Published in final edited form as: Brain Behav Immun. 2018 Aug 3;73:161–162. doi: 10.1016/j.bbi.2018.08.002

The contribution of microglia to “immunization against stress”

Miles Herkenham 1
PMCID: PMC7418074  NIHMSID: NIHMS1615772  PMID: 30077589

Graham Rook and Christopher Lowry have been studying Mycobacterium vaccae (M. vaccae) for quite some time. Let’s say it all started with dirt, or more specifically, the benefits of some kinds of dirt as put forth in the “old friends” hypothesis. The hypothesis posits that early-life exposure to diverse macro- and microorganisms and microbiota that accompanied mammalian evolution tunes and primes our immune systems to withstand later insults (Rook et al., 2013). One of the “old friends” is M. vaccae, a nonpathogenic species of the Mycobacteriaceae family of bacteria that lives naturally in soil. Research has shown that these bacteria may be beneficial by programming the adaptive immune system. Animals immunized (by spaced subcutaneous injections) with heat-killed M. vaccae showed altered immune responses, with a skewing of the T helper lymphocyte profile towards Th1 (IFNγ producing) (Janssen et al., 2001) and away from Th2 (IL-5 producing) (Wang and Rook 1998). Consequently, M. vaccae immunization has been tested as an immunotherapy for a number of diseases such as allergic asthma, cancer, and tuberculosis. Now it is being considered as a treatment for depression. Lowry’s team in 2016 found that immunization of mice with M. vaccae prior to exposure to chronic psychosocial housing stress reduced stress-induced development of both colitis and anxiety via skewing of the adaptive immune system towards regulatory T (Treg) cells. Treg cells in turn produce anti-inflammatory cytokines, specifically, IL-10 and TGFβ (Reber et al., 2016). These striking findings attracted media attention for a potential therapeutic “immunization against stress” and made the top 10 list for breakthroughs by the Brain and Behavior Research Foundation that year.
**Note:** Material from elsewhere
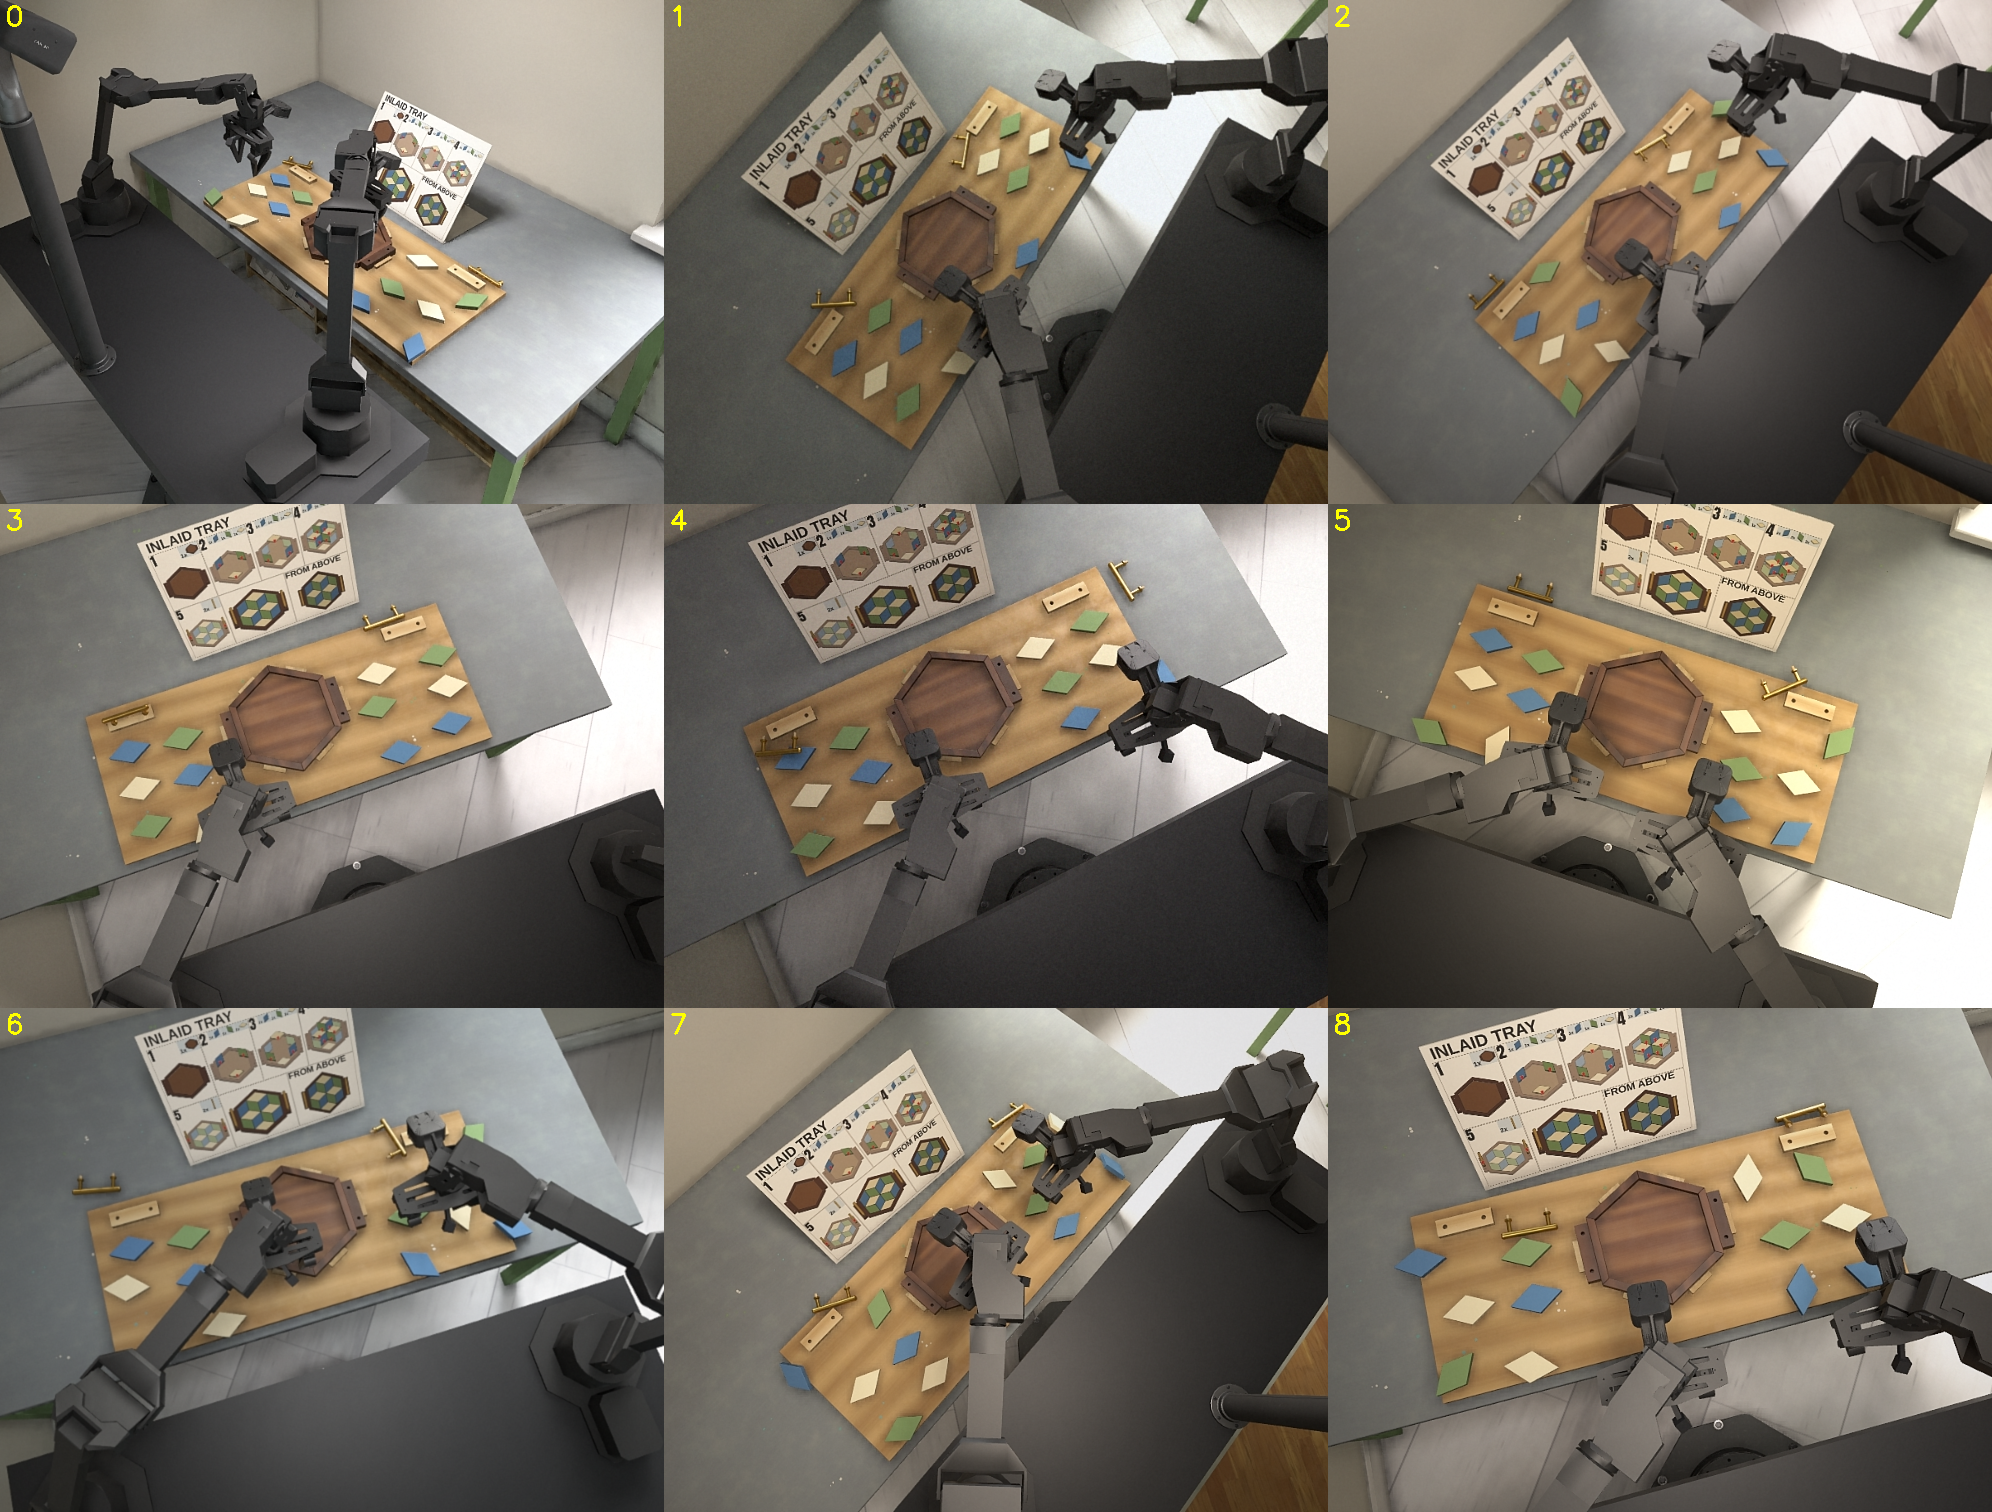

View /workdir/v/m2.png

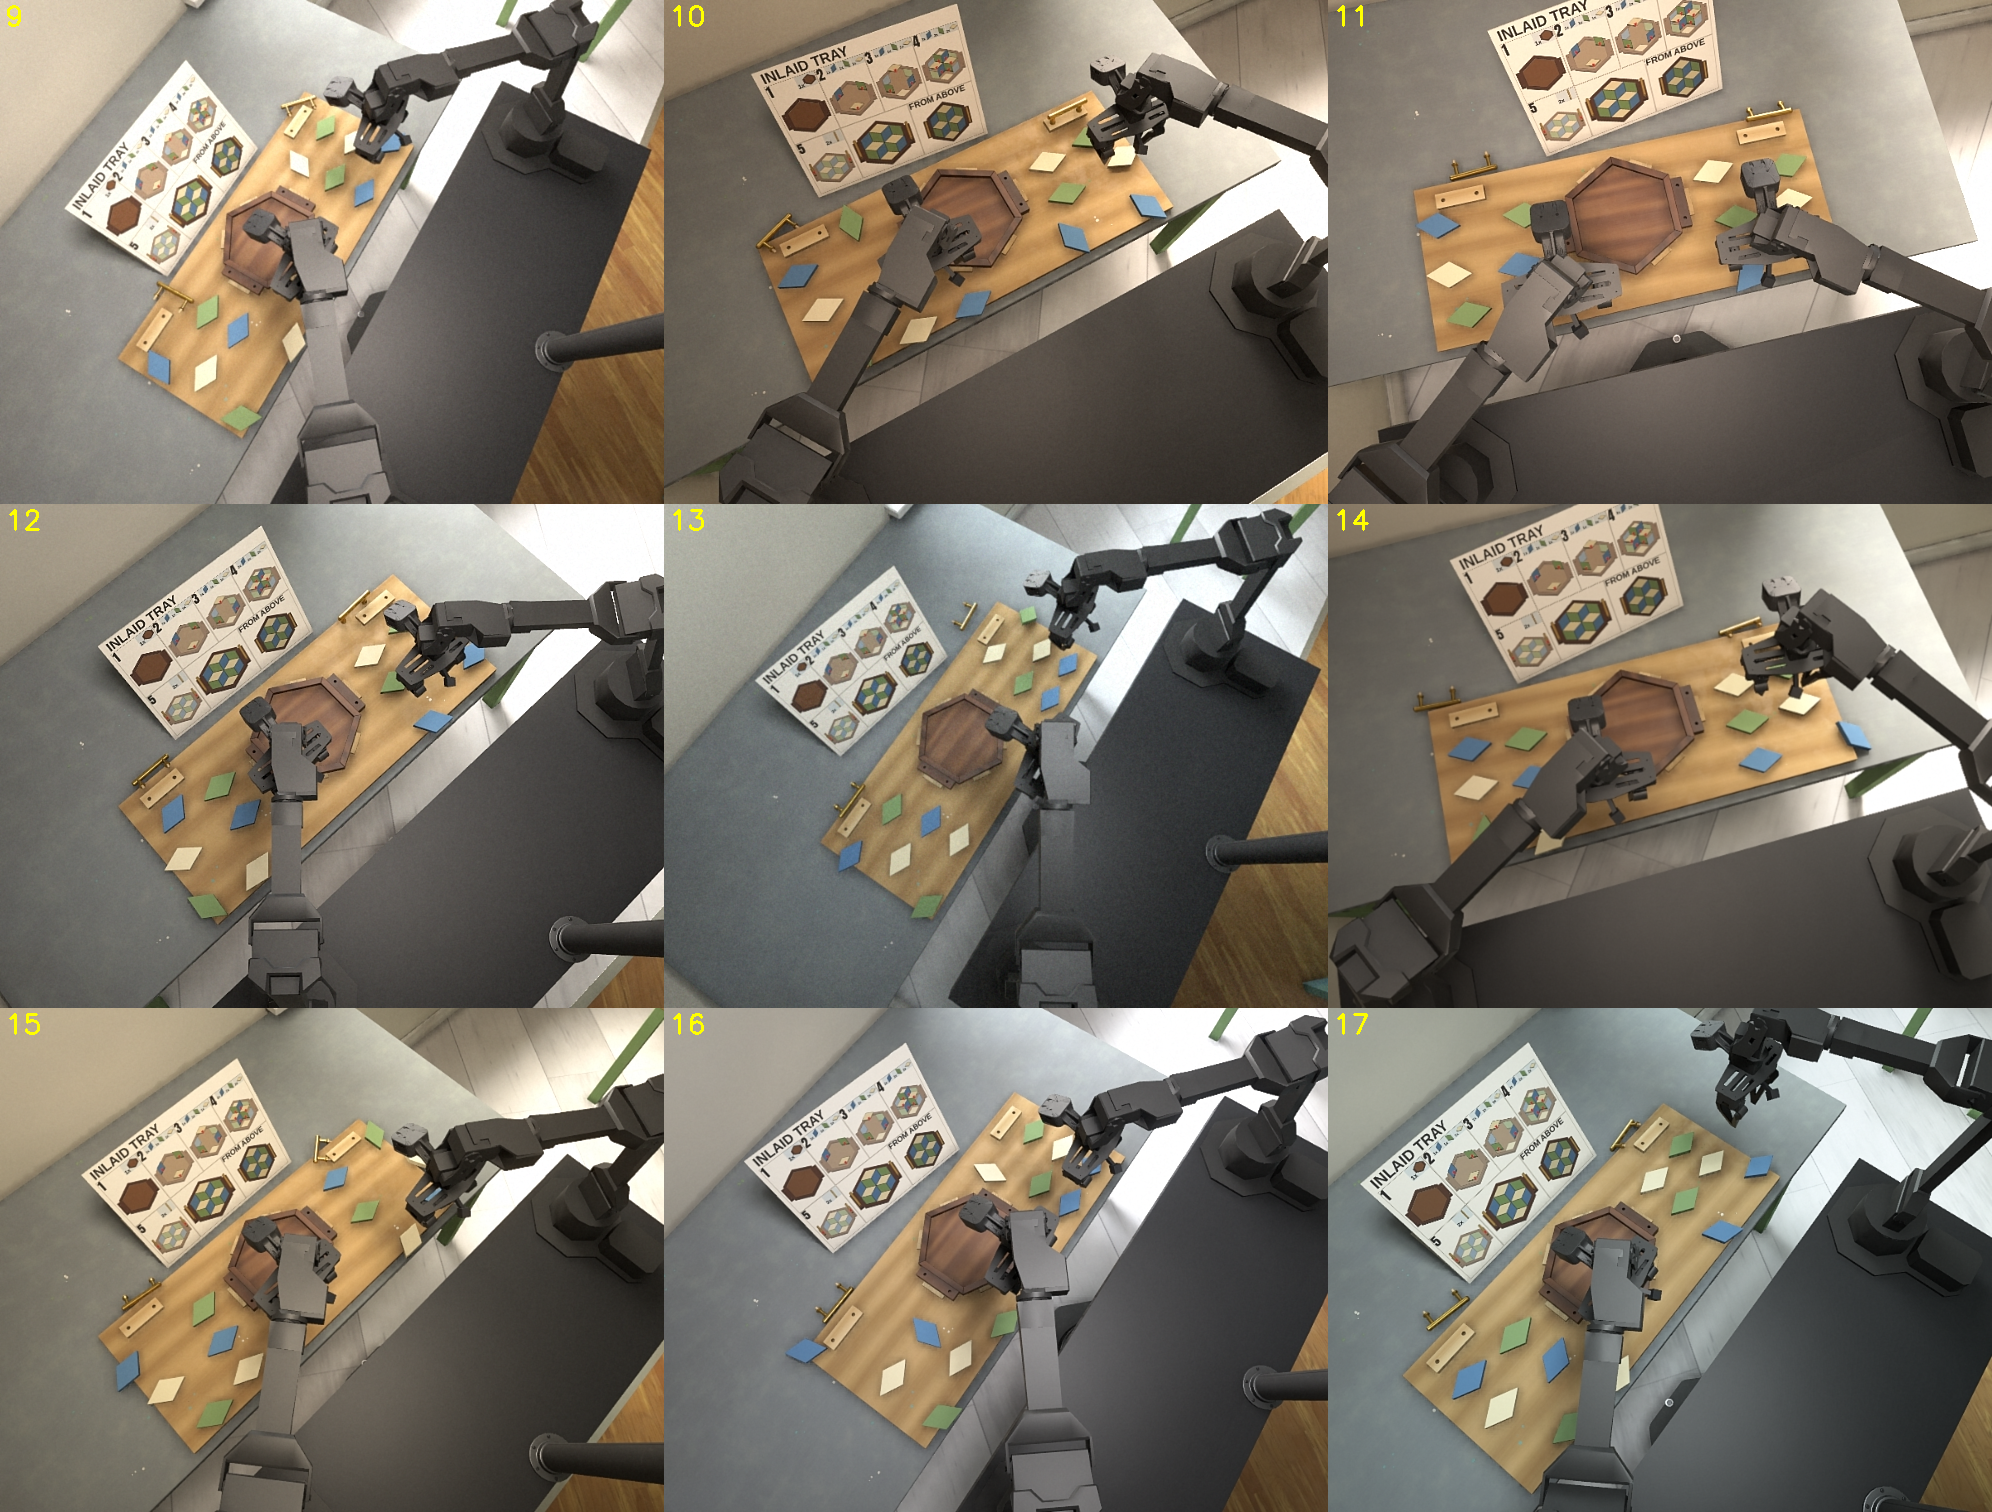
The newest study by the Rook/Lowry team in collaboration with the Frank/Maier/Watkins team (Frank et al., 2018a) shows that immunization-induced changes in the peripheral immune system can translate to changes in the CNS via alterations in the microglial compartment. Their previous work indicated that following immunization, serotonin markers were elevated in the dorsal raphe nucleus, and microglia in the medial prefrontal cortex were more densely immunostained with the antibody Iba1 (Reber et al., 2016). However, little was known about how the peripheral immune signals were transmitted to brain and whether a central immune response was involved. Frank et al. (2018a) have now contributed important new insights to these mechanisms. In searching for suspects, the authors found that M. vaccae immunization elevated expression levels of Il4, Cd200r1, and Mrc1 mRNA and IL-4 protein while reducing levels of Nlrp3 (a key component of the inflammasome) and Nfkbia (IκBα, the rate-limiting molecule in NF-κB signaling) mRNA in the hippocampus. In general, the elevated transcripts are anti-inflammatory, and the reduced transcripts are pro-inflammatory. The cellular origin of these signals is not known, but microglia are a likely candidate.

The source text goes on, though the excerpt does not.